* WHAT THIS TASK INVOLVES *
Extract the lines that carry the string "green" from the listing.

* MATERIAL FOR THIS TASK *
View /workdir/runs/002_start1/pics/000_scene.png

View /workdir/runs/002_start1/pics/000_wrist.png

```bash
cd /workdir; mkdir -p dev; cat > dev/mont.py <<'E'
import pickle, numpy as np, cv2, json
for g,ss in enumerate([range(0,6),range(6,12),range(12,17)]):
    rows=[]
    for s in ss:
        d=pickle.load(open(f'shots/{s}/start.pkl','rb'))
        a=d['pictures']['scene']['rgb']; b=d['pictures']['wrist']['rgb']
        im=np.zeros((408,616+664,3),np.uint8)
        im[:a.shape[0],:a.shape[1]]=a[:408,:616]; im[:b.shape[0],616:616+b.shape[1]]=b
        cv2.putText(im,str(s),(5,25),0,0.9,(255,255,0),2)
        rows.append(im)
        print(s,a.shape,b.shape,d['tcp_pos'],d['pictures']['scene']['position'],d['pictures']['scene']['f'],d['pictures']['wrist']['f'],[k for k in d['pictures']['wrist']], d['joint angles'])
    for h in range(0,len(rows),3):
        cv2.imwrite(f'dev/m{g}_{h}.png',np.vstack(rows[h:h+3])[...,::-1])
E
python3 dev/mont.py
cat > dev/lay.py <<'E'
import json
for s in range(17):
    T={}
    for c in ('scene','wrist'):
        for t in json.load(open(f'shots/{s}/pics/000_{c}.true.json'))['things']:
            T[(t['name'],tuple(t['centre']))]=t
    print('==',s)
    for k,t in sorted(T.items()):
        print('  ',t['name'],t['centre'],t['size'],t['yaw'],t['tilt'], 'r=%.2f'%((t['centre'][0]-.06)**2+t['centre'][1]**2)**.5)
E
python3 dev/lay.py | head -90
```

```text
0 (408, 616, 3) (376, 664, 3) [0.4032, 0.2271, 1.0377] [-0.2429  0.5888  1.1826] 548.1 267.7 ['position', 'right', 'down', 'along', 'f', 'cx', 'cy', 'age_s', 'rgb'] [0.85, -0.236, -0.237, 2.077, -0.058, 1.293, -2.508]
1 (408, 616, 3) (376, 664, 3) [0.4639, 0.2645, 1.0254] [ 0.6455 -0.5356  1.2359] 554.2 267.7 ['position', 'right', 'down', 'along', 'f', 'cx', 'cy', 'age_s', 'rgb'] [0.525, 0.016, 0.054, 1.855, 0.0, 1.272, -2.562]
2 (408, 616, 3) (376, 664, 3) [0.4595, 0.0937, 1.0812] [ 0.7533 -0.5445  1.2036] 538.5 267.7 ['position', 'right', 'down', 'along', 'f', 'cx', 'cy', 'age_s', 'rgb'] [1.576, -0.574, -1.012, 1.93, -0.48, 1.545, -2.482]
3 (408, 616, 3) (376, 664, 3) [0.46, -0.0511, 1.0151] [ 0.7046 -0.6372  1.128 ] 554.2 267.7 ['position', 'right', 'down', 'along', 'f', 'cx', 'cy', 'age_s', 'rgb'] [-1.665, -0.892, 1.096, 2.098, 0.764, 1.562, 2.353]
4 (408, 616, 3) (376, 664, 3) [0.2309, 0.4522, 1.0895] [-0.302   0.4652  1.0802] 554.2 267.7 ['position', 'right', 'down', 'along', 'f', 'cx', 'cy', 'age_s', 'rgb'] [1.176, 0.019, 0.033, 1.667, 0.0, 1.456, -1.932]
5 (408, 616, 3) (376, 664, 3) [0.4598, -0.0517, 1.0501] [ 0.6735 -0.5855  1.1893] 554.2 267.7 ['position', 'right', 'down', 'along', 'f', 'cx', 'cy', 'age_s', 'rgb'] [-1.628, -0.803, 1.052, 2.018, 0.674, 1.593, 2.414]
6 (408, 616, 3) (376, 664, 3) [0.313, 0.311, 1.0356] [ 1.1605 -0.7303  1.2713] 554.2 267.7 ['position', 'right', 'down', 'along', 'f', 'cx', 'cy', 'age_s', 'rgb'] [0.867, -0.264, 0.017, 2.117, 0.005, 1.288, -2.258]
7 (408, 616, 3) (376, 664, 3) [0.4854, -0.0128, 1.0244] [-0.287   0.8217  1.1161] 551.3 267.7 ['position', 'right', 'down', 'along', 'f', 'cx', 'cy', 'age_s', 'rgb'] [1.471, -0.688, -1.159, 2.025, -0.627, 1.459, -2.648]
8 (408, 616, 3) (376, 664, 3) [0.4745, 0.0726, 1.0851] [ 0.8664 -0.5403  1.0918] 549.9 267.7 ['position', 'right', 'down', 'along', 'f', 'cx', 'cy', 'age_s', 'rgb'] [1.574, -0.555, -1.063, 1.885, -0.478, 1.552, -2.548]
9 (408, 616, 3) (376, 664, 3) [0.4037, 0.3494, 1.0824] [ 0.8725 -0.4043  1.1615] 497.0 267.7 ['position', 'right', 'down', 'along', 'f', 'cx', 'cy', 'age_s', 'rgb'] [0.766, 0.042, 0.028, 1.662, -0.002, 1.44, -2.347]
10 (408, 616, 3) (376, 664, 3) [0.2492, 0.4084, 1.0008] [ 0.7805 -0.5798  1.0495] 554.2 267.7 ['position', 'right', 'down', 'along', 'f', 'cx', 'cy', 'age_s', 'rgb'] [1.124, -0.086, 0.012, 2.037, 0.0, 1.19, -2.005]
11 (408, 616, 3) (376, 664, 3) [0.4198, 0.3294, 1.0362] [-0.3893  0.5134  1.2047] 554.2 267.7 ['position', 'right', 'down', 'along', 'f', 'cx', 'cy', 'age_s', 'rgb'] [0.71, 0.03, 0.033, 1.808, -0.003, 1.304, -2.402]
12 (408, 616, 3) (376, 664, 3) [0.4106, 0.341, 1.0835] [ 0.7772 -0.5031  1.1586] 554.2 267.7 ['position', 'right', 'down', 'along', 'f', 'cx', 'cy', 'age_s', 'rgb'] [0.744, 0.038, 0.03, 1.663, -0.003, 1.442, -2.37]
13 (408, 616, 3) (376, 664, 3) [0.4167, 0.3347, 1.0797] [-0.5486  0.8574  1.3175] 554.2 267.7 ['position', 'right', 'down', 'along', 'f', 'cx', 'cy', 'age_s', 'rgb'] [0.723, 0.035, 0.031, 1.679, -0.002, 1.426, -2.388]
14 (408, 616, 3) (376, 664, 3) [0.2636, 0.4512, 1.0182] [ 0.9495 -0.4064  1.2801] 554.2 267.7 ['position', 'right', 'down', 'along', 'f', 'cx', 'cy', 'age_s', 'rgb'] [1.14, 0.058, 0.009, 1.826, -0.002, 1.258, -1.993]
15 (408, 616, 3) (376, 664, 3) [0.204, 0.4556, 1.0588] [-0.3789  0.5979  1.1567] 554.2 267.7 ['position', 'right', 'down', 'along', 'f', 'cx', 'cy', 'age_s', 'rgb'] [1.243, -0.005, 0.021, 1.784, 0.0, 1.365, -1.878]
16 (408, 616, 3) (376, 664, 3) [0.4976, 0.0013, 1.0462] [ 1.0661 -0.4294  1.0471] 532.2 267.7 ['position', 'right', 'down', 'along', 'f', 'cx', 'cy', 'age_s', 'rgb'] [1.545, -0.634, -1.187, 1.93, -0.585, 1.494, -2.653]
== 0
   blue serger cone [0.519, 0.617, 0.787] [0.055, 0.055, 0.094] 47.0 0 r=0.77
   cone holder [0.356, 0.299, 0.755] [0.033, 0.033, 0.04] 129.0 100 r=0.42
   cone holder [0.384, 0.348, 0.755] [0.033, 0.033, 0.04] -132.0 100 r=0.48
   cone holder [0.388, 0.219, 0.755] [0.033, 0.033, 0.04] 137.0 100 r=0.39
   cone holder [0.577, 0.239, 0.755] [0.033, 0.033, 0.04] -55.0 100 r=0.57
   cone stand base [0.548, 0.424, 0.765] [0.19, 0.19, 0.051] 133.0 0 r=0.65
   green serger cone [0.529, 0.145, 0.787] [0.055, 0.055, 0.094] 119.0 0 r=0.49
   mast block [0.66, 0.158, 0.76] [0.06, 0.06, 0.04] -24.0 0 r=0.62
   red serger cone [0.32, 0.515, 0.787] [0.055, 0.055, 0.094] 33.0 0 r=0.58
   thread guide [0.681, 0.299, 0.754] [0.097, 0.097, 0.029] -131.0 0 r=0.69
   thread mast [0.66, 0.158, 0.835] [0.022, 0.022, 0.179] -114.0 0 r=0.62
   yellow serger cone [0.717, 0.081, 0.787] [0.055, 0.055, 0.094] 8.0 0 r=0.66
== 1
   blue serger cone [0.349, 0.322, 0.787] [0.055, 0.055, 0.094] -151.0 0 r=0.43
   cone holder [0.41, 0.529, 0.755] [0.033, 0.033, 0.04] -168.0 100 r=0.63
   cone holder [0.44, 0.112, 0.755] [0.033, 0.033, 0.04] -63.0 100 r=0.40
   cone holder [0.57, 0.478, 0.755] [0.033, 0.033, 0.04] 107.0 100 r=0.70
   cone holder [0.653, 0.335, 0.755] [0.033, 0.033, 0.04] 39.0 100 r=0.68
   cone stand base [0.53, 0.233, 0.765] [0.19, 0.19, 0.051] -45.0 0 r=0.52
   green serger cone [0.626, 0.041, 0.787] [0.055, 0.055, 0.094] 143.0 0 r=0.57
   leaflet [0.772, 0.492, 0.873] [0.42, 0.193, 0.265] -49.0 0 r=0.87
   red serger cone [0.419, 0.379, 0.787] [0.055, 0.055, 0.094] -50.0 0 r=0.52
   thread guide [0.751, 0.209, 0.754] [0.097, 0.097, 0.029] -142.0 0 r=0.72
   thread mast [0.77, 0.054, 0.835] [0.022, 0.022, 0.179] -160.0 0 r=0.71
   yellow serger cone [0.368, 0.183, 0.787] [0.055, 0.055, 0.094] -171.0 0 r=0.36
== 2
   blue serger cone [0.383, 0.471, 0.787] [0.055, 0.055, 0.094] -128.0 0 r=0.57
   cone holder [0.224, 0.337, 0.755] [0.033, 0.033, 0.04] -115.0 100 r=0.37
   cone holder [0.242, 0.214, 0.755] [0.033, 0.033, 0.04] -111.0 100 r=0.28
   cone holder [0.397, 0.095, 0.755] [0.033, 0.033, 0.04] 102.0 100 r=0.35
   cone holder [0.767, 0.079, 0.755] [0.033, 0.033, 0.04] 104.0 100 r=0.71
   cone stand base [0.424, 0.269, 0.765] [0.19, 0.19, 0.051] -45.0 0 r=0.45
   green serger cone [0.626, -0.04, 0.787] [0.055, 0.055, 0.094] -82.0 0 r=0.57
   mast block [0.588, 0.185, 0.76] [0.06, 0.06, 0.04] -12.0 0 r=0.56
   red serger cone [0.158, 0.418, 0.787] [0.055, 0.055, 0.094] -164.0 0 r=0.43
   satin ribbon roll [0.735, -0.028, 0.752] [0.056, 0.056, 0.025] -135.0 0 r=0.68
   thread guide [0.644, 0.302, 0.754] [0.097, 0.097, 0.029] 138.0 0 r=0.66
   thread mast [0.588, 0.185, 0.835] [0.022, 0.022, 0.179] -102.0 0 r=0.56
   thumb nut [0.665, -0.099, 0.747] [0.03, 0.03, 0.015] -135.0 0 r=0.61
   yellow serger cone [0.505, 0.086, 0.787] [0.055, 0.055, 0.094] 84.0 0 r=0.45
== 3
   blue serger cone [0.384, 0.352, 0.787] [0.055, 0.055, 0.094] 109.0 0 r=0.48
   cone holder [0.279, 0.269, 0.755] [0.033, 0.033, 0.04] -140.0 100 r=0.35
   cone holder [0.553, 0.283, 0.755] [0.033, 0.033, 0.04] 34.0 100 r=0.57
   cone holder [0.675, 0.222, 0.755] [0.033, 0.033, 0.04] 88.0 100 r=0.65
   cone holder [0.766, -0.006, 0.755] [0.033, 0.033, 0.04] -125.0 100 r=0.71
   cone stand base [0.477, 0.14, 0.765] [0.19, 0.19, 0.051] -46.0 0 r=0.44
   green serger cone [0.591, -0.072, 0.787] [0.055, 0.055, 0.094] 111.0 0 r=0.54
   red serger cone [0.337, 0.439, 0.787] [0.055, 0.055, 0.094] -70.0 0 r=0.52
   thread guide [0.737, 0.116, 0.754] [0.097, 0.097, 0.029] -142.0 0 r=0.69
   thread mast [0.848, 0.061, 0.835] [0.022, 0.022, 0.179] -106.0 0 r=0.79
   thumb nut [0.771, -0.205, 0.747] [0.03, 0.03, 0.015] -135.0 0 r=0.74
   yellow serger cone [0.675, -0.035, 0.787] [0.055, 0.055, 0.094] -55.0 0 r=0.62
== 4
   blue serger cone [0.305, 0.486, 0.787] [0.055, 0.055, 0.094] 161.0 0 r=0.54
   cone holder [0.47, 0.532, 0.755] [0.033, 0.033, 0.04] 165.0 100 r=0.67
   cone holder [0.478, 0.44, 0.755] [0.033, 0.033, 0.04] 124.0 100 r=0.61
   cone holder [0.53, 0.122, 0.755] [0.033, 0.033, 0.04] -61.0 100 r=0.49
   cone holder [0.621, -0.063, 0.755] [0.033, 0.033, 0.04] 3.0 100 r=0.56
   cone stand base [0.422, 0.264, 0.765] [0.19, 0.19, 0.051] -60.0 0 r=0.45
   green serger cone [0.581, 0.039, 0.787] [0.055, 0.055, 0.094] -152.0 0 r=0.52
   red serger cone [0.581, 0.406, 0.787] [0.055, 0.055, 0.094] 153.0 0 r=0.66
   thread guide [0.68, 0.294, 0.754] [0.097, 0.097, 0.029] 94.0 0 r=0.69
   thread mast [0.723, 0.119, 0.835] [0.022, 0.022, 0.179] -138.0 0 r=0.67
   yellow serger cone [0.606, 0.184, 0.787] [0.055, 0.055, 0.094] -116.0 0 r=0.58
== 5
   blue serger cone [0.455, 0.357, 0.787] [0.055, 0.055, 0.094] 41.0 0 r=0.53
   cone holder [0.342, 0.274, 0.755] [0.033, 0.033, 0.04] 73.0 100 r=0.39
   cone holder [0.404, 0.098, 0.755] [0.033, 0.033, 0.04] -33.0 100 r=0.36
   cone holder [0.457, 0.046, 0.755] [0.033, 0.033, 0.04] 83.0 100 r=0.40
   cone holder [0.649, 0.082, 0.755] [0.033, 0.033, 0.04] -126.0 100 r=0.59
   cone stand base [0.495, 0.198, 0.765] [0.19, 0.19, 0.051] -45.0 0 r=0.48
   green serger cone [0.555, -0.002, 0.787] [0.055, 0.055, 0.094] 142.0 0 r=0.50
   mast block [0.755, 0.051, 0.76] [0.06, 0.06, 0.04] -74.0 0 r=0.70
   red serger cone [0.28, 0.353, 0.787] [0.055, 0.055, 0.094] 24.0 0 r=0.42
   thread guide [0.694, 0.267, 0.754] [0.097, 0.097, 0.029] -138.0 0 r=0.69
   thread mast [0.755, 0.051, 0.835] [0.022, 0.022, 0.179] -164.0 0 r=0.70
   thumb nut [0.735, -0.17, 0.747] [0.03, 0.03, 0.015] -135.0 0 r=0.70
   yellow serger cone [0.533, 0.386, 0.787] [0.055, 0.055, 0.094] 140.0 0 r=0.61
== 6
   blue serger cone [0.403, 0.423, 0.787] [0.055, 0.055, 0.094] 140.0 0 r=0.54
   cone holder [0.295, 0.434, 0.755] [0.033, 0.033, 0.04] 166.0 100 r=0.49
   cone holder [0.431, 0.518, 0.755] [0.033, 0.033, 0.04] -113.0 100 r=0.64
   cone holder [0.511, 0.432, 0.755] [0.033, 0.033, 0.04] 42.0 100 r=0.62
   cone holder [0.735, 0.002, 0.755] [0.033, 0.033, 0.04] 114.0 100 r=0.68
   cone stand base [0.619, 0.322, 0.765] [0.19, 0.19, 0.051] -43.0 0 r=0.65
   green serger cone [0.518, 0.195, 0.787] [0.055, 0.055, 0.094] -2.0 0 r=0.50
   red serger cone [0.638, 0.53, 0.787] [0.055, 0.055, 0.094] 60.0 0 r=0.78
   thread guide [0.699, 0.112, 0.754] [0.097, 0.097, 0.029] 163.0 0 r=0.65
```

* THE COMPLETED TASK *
   green serger cone [0.529, 0.145, 0.787] [0.055, 0.055, 0.094] 119.0 0 r=0.49
   green serger cone [0.626, 0.041, 0.787] [0.055, 0.055, 0.094] 143.0 0 r=0.57
   green serger cone [0.626, -0.04, 0.787] [0.055, 0.055, 0.094] -82.0 0 r=0.57
   green serger cone [0.591, -0.072, 0.787] [0.055, 0.055, 0.094] 111.0 0 r=0.54
   green serger cone [0.581, 0.039, 0.787] [0.055, 0.055, 0.094] -152.0 0 r=0.52
   green serger cone [0.555, -0.002, 0.787] [0.055, 0.055, 0.094] 142.0 0 r=0.50
   green serger cone [0.518, 0.195, 0.787] [0.055, 0.055, 0.094] -2.0 0 r=0.50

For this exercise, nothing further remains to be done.